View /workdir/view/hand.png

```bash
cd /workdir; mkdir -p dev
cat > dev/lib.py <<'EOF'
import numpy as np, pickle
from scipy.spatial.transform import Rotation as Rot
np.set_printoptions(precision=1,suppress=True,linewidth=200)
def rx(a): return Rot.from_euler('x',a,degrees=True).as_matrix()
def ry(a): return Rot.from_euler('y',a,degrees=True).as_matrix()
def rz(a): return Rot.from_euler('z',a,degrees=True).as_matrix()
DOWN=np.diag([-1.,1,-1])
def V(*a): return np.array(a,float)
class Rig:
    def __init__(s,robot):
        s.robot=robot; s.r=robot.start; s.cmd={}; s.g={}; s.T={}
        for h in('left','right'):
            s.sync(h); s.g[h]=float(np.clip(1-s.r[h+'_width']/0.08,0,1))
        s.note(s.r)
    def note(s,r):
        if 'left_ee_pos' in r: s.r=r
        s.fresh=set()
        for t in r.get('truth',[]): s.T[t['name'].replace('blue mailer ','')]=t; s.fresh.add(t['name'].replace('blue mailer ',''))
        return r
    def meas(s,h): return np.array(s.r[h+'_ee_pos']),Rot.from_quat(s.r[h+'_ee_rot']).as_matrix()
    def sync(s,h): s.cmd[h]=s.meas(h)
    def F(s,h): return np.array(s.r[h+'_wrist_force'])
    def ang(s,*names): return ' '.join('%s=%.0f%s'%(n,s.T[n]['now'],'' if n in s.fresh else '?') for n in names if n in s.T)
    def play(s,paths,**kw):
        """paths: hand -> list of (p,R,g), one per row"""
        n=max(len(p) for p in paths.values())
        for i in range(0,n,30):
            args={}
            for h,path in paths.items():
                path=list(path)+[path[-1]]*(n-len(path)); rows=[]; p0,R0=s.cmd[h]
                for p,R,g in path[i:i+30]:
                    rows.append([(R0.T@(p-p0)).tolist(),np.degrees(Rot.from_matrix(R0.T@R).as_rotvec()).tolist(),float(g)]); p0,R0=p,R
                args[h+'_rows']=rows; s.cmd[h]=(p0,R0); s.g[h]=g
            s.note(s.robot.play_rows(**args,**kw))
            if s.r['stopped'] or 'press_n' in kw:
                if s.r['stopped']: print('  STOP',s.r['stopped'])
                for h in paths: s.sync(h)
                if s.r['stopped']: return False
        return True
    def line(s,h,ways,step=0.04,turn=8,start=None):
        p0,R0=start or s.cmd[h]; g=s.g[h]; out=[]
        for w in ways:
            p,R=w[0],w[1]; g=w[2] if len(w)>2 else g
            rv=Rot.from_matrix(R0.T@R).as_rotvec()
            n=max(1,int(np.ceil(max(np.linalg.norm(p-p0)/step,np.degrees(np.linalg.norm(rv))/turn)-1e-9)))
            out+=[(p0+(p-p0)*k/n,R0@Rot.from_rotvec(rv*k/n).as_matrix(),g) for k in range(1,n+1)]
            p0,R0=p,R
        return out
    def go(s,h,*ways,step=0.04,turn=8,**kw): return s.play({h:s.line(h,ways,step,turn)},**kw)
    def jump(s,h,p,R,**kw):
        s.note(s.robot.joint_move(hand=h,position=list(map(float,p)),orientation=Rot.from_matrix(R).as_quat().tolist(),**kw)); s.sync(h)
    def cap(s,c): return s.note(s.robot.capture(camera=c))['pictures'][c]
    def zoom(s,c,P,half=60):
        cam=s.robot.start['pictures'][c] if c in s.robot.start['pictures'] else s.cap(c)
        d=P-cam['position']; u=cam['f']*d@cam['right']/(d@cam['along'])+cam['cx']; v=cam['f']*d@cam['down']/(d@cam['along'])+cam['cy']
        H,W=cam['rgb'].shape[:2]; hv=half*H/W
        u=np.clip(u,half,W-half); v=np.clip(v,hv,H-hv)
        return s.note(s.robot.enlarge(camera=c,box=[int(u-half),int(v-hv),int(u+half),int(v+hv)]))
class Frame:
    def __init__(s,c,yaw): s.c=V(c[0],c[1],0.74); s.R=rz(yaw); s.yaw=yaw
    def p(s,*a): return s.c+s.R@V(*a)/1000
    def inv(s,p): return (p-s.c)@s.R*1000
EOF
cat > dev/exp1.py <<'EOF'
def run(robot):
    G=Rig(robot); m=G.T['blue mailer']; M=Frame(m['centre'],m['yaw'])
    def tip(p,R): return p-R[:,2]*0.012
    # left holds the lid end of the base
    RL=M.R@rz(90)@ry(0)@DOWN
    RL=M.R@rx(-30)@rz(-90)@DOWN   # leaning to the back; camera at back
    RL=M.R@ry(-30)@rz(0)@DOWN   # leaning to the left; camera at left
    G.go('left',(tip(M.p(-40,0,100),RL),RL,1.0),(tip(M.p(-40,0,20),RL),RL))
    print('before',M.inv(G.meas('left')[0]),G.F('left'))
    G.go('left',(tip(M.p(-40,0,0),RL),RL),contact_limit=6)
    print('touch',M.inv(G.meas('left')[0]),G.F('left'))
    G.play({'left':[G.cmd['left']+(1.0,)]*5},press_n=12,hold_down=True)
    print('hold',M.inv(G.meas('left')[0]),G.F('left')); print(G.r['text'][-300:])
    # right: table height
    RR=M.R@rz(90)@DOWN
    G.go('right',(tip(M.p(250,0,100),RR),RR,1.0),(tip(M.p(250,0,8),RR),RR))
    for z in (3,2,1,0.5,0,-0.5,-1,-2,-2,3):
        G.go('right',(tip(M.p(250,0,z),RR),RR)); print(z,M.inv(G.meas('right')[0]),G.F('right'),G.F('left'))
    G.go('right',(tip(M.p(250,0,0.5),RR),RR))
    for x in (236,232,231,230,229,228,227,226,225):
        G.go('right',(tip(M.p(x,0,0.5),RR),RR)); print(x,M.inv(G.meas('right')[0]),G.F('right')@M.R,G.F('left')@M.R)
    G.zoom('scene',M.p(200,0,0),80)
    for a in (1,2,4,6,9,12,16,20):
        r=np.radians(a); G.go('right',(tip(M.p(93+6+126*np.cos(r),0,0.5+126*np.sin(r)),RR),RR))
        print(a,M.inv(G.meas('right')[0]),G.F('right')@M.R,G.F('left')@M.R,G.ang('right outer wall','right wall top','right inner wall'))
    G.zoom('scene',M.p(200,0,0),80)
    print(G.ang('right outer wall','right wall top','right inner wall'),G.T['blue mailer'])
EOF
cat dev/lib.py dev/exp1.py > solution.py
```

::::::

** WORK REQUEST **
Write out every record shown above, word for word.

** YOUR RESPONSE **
View /workdir/view/hand.png

```bash
cd /workdir; mkdir -p dev
cat > dev/lib.py <<'EOF'
import numpy as np, pickle
from scipy.spatial.transform import Rotation as Rot
np.set_printoptions(precision=1,suppress=True,linewidth=200)
def rx(a): return Rot.from_euler('x',a,degrees=True).as_matrix()
def ry(a): return Rot.from_euler('y',a,degrees=True).as_matrix()
def rz(a): return Rot.from_euler('z',a,degrees=True).as_matrix()
DOWN=np.diag([-1.,1,-1])
def V(*a): return np.array(a,float)
class Rig:
    def __init__(s,robot):
        s.robot=robot; s.r=robot.start; s.cmd={}; s.g={}; s.T={}
        for h in('left','right'):
            s.sync(h); s.g[h]=float(np.clip(1-s.r[h+'_width']/0.08,0,1))
        s.note(s.r)
    def note(s,r):
        if 'left_ee_pos' in r: s.r=r
        s.fresh=set()
        for t in r.get('truth',[]): s.T[t['name'].replace('blue mailer ','')]=t; s.fresh.add(t['name'].replace('blue mailer ',''))
        return r
    def meas(s,h): return np.array(s.r[h+'_ee_pos']),Rot.from_quat(s.r[h+'_ee_rot']).as_matrix()
    def sync(s,h): s.cmd[h]=s.meas(h)
    def F(s,h): return np.array(s.r[h+'_wrist_force'])
    def ang(s,*names): return ' '.join('%s=%.0f%s'%(n,s.T[n]['now'],'' if n in s.fresh else '?') for n in names if n in s.T)
    def play(s,paths,**kw):
        """paths: hand -> list of (p,R,g), one per row"""
        n=max(len(p) for p in paths.values())
        for i in range(0,n,30):
            args={}
            for h,path in paths.items():
                path=list(path)+[path[-1]]*(n-len(path)); rows=[]; p0,R0=s.cmd[h]
                for p,R,g in path[i:i+30]:
                    rows.append([(R0.T@(p-p0)).tolist(),np.degrees(Rot.from_matrix(R0.T@R).as_rotvec()).tolist(),float(g)]); p0,R0=p,R
                args[h+'_rows']=rows; s.cmd[h]=(p0,R0); s.g[h]=g
            s.note(s.robot.play_rows(**args,**kw))
            if s.r['stopped'] or 'press_n' in kw:
                if s.r['stopped']: print('  STOP',s.r['stopped'])
                for h in paths: s.sync(h)
                if s.r['stopped']: return False
        return True
    def line(s,h,ways,step=0.04,turn=8,start=None):
        p0,R0=start or s.cmd[h]; g=s.g[h]; out=[]
        for w in ways:
            p,R=w[0],w[1]; g=w[2] if len(w)>2 else g
            rv=Rot.from_matrix(R0.T@R).as_rotvec()
            n=max(1,int(np.ceil(max(np.linalg.norm(p-p0)/step,np.degrees(np.linalg.norm(rv))/turn)-1e-9)))
            out+=[(p0+(p-p0)*k/n,R0@Rot.from_rotvec(rv*k/n).as_matrix(),g) for k in range(1,n+1)]
            p0,R0=p,R
        return out
    def go(s,h,*ways,step=0.04,turn=8,**kw): return s.play({h:s.line(h,ways,step,turn)},**kw)
    def jump(s,h,p,R,**kw):
        s.note(s.robot.joint_move(hand=h,position=list(map(float,p)),orientation=Rot.from_matrix(R).as_quat().tolist(),**kw)); s.sync(h)
    def cap(s,c): return s.note(s.robot.capture(camera=c))['pictures'][c]
    def zoom(s,c,P,half=60):
        cam=s.robot.start['pictures'][c] if c in s.robot.start['pictures'] else s.cap(c)
        d=P-cam['position']; u=cam['f']*d@cam['right']/(d@cam['along'])+cam['cx']; v=cam['f']*d@cam['down']/(d@cam['along'])+cam['cy']
        H,W=cam['rgb'].shape[:2]; hv=half*H/W
        u=np.clip(u,half,W-half); v=np.clip(v,hv,H-hv)
        return s.note(s.robot.enlarge(camera=c,box=[int(u-half),int(v-hv),int(u+half),int(v+hv)]))
class Frame:
    def __init__(s,c,yaw): s.c=V(c[0],c[1],0.74); s.R=rz(yaw); s.yaw=yaw
    def p(s,*a): return s.c+s.R@V(*a)/1000
    def inv(s,p): return (p-s.c)@s.R*1000
EOF
cat > dev/exp1.py <<'EOF'
def run(robot):
    G=Rig(robot); m=G.T['blue mailer']; M=Frame(m['centre'],m['yaw'])
    def tip(p,R): return p-R[:,2]*0.012
    # left holds the lid end of the base
    RL=M.R@rz(90)@ry(0)@DOWN
    RL=M.R@rx(-30)@rz(-90)@DOWN   # leaning to the back; camera at back
    RL=M.R@ry(-30)@rz(0)@DOWN   # leaning to the left; camera at left
    G.go('left',(tip(M.p(-40,0,100),RL),RL,1.0),(tip(M.p(-40,0,20),RL),RL))
    print('before',M.inv(G.meas('left')[0]),G.F('left'))
    G.go('left',(tip(M.p(-40,0,0),RL),RL),contact_limit=6)
    print('touch',M.inv(G.meas('left')[0]),G.F('left'))
    G.play({'left':[G.cmd['left']+(1.0,)]*5},press_n=12,hold_down=True)
    print('hold',M.inv(G.meas('left')[0]),G.F('left')); print(G.r['text'][-300:])
    # right: table height
    RR=M.R@rz(90)@DOWN
    G.go('right',(tip(M.p(250,0,100),RR),RR,1.0),(tip(M.p(250,0,8),RR),RR))
    for z in (3,2,1,0.5,0,-0.5,-1,-2,-2,3):
        G.go('right',(tip(M.p(250,0,z),RR),RR)); print(z,M.inv(G.meas('right')[0]),G.F('right'),G.F('left'))
    G.go('right',(tip(M.p(250,0,0.5),RR),RR))
    for x in (236,232,231,230,229,228,227,226,225):
        G.go('right',(tip(M.p(x,0,0.5),RR),RR)); print(x,M.inv(G.meas('right')[0]),G.F('right')@M.R,G.F('left')@M.R)
    G.zoom('scene',M.p(200,0,0),80)
    for a in (1,2,4,6,9,12,16,20):
        r=np.radians(a); G.go('right',(tip(M.p(93+6+126*np.cos(r),0,0.5+126*np.sin(r)),RR),RR))
        print(a,M.inv(G.meas('right')[0]),G.F('right')@M.R,G.F('left')@M.R,G.ang('right outer wall','right wall top','right inner wall'))
    G.zoom('scene',M.p(200,0,0),80)
    print(G.ang('right outer wall','right wall top','right inner wall'),G.T['blue mailer'])
EOF
cat dev/lib.py dev/exp1.py > solution.py
```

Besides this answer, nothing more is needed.